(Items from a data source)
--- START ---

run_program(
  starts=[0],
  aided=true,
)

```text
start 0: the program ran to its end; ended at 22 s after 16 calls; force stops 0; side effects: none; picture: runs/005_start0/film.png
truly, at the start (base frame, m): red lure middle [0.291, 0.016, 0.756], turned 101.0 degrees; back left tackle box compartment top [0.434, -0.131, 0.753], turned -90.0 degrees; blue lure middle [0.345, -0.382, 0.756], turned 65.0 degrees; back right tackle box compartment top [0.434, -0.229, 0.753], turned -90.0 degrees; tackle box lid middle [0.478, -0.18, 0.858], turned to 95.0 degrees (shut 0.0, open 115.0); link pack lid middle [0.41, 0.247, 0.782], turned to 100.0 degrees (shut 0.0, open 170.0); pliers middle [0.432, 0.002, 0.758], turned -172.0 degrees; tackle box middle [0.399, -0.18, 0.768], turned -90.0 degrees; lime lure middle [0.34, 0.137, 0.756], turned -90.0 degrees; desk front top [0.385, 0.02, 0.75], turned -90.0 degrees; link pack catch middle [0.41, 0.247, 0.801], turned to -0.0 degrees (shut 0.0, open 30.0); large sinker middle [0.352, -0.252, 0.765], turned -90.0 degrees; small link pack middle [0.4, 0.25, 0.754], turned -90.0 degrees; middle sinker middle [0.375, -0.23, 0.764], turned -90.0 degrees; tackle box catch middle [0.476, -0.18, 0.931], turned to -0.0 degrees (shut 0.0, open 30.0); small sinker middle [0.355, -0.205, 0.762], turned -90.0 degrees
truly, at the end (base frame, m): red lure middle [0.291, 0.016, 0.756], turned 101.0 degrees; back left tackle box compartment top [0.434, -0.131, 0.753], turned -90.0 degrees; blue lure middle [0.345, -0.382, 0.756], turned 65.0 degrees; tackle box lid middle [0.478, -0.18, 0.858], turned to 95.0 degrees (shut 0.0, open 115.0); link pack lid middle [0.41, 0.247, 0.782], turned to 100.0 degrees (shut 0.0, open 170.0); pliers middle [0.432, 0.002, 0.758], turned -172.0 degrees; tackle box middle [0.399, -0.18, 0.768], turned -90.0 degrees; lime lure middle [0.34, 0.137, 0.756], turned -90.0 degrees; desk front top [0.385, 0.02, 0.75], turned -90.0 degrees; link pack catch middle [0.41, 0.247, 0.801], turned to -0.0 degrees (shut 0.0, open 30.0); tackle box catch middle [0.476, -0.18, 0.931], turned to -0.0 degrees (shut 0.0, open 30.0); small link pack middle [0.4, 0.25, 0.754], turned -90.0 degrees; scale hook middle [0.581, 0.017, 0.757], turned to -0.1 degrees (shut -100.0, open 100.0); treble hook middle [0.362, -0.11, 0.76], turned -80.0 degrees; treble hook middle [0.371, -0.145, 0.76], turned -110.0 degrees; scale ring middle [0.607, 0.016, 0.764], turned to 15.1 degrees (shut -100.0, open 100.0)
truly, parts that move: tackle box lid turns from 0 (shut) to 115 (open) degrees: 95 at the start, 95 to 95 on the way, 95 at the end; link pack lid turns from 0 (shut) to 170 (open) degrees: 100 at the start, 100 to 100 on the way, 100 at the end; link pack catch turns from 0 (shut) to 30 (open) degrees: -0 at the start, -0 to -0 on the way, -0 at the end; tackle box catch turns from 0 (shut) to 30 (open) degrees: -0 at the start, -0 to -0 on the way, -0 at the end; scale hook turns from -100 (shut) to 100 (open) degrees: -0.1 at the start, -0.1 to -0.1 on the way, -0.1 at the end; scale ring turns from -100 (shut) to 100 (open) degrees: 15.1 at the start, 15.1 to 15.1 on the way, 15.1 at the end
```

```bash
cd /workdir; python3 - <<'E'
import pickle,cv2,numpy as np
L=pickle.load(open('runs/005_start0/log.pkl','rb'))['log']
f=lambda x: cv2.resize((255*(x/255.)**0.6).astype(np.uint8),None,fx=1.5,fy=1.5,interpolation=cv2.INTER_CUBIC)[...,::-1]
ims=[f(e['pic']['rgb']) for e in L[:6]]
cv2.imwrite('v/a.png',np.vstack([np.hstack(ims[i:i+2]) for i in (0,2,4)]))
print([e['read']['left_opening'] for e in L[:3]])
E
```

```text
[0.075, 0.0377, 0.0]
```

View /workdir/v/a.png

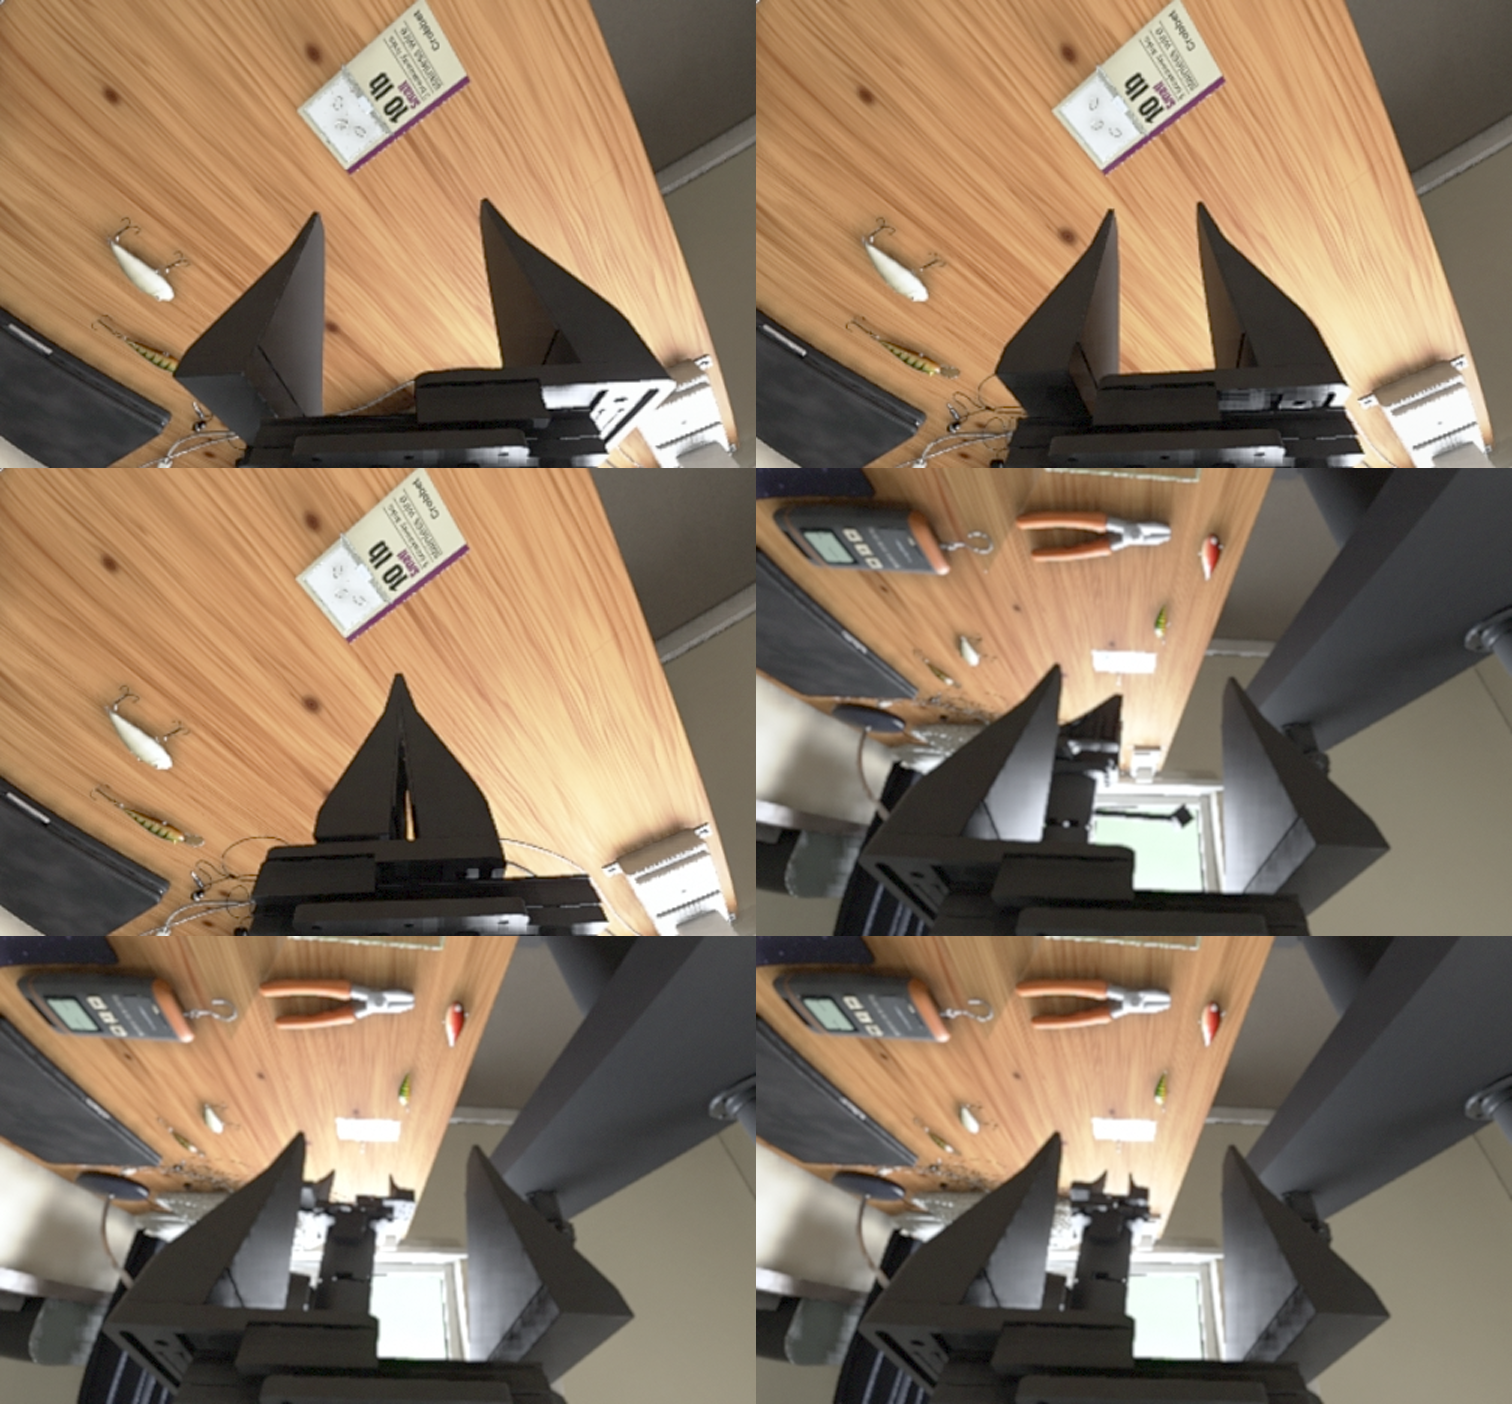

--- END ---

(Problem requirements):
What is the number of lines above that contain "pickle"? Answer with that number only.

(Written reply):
2